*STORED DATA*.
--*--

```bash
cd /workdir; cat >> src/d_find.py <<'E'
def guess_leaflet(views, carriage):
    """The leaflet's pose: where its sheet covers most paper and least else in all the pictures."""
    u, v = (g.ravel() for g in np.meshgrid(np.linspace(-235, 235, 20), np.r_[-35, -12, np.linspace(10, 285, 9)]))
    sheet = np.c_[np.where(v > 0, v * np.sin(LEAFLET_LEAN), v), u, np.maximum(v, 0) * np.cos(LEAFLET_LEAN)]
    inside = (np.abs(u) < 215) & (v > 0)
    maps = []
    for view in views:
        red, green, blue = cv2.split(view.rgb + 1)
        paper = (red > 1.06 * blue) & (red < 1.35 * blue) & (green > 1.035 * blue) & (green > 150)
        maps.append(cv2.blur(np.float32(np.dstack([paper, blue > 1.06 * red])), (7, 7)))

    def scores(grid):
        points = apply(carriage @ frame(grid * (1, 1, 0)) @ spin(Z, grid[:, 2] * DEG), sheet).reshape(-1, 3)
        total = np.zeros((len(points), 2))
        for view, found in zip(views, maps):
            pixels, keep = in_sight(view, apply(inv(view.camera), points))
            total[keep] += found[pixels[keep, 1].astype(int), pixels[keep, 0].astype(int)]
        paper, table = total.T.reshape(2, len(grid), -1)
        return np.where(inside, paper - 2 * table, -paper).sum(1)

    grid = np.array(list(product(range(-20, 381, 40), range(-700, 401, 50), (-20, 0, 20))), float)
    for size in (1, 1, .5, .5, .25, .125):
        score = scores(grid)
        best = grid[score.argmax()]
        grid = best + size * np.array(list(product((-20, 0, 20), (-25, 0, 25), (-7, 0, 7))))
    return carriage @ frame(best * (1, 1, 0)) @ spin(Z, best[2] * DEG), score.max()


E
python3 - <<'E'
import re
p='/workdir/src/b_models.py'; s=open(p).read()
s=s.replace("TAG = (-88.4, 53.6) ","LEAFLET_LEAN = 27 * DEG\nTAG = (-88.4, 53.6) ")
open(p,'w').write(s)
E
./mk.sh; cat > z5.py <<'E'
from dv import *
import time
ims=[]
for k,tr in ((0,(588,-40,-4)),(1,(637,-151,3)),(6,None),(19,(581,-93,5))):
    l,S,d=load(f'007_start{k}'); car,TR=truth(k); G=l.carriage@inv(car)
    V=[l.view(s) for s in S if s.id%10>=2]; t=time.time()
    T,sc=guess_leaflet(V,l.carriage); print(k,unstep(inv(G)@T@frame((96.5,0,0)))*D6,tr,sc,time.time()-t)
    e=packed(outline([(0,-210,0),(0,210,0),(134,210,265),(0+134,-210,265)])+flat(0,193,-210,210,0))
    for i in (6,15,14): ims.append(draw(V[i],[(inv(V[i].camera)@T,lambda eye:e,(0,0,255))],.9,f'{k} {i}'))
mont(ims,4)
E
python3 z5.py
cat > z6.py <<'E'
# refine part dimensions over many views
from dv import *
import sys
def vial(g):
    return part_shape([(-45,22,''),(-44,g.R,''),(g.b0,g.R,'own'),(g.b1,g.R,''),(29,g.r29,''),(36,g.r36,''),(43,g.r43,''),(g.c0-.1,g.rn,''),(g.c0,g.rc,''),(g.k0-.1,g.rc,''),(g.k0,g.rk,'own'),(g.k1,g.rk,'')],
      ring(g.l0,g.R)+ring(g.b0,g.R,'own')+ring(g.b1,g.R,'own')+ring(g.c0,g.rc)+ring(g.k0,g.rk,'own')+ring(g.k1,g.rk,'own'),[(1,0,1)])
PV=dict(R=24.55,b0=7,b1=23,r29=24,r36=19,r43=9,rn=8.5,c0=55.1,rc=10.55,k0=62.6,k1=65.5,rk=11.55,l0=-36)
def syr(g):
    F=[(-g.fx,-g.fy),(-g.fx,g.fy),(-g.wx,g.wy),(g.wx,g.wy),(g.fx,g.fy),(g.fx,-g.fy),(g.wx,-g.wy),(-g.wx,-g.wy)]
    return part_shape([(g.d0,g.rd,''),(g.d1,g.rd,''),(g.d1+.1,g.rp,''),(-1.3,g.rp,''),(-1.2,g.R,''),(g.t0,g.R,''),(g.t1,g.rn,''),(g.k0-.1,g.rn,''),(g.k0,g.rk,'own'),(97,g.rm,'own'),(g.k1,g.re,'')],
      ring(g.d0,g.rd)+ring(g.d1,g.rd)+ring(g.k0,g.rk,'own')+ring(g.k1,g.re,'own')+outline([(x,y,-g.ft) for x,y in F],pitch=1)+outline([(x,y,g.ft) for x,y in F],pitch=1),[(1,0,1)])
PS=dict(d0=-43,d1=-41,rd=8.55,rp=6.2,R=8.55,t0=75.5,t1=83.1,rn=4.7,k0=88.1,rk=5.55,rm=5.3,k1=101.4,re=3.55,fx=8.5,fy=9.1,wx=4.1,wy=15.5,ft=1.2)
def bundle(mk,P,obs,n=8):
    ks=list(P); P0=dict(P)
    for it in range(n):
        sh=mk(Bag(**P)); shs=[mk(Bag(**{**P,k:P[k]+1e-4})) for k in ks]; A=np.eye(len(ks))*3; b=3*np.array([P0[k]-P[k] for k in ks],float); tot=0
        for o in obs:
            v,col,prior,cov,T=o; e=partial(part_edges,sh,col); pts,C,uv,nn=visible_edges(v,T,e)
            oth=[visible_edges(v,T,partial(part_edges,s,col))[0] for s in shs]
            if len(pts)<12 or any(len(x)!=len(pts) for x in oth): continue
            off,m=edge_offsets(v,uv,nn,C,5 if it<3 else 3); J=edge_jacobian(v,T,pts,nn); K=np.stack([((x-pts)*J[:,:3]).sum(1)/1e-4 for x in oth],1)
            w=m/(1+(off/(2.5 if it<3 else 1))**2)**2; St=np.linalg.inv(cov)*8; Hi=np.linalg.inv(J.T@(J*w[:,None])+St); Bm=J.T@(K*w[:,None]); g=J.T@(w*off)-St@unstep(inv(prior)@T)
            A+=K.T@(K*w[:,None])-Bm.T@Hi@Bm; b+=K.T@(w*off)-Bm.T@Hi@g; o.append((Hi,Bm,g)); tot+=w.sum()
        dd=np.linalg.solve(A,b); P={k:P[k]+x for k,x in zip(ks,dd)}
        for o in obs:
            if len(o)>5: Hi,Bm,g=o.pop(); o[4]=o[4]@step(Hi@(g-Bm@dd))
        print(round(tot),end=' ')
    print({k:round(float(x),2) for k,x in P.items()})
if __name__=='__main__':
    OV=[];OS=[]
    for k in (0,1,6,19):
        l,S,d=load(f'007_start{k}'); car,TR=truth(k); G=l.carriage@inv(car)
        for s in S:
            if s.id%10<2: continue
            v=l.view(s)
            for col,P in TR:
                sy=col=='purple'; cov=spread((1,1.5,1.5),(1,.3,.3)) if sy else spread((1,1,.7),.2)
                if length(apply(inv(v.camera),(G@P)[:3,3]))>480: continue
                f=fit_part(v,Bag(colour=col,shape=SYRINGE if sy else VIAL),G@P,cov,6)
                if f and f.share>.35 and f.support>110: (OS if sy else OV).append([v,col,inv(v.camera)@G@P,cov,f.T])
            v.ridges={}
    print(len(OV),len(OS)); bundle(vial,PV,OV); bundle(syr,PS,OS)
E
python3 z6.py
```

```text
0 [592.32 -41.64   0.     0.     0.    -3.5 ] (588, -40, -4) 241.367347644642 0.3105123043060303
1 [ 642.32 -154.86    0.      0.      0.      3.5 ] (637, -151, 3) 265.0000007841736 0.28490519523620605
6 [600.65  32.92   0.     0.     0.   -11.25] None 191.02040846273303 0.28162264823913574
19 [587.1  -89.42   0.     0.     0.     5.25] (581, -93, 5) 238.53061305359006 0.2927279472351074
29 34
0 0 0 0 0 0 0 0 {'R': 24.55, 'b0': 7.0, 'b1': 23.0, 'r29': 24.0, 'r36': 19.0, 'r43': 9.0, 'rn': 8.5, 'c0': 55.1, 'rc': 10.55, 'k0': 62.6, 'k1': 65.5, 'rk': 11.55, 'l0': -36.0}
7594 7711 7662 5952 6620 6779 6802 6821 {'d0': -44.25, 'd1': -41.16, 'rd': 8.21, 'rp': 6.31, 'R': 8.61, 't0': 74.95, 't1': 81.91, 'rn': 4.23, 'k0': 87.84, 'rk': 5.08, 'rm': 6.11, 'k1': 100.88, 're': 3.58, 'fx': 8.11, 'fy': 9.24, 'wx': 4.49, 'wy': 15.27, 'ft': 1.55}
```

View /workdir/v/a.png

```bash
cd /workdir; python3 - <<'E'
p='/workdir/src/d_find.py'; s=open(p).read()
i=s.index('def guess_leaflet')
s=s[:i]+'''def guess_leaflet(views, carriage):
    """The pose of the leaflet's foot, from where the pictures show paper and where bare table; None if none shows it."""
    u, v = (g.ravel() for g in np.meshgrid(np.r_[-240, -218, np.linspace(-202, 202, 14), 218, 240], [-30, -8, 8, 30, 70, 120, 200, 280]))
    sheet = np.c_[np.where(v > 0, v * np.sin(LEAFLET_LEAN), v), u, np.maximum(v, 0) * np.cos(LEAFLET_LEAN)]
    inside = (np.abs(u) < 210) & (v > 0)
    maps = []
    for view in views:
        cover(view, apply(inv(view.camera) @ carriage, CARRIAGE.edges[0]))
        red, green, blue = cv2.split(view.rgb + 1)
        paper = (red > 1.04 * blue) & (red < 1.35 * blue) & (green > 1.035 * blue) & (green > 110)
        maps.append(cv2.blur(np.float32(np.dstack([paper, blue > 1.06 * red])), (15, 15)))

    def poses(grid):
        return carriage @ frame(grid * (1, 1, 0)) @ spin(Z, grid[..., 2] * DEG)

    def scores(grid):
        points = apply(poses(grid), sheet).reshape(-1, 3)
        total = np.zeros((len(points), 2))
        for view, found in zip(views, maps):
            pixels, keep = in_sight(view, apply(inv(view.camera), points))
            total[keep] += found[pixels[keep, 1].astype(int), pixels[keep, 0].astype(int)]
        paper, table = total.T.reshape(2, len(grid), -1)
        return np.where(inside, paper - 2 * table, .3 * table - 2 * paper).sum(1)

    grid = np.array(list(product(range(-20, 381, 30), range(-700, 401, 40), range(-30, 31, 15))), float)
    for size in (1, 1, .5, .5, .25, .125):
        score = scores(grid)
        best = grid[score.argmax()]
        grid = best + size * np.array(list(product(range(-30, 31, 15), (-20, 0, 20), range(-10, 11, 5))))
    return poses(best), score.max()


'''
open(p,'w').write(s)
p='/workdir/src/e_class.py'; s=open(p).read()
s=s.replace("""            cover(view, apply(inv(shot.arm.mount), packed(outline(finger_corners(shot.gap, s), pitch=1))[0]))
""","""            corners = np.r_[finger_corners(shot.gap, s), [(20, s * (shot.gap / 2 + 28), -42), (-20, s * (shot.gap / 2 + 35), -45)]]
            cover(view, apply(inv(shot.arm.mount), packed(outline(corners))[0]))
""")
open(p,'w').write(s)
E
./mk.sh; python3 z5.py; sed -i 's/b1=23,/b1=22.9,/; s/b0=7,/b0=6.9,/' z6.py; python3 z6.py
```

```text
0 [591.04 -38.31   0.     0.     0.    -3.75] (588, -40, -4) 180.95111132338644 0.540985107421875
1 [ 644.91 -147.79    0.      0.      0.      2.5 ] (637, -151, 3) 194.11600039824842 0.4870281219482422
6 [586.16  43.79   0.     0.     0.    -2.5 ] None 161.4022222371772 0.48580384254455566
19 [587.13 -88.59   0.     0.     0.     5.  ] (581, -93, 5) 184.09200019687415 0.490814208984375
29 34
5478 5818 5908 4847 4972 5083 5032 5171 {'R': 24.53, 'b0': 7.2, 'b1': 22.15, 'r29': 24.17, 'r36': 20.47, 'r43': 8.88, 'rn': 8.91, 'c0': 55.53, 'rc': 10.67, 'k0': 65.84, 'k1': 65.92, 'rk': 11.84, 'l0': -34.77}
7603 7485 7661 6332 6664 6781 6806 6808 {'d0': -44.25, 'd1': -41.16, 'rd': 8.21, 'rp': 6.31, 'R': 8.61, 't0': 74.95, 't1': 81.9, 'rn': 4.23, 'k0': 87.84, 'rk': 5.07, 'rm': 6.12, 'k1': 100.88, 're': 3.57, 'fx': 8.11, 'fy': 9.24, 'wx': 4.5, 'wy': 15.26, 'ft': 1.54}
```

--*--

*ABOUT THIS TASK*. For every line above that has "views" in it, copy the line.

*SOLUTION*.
def guess_leaflet(views, carriage):
    for view in views:
        for view, found in zip(views, maps):
# refine part dimensions over many views
s=s[:i]+'''def guess_leaflet(views, carriage):
    for view in views:
        for view, found in zip(views, maps):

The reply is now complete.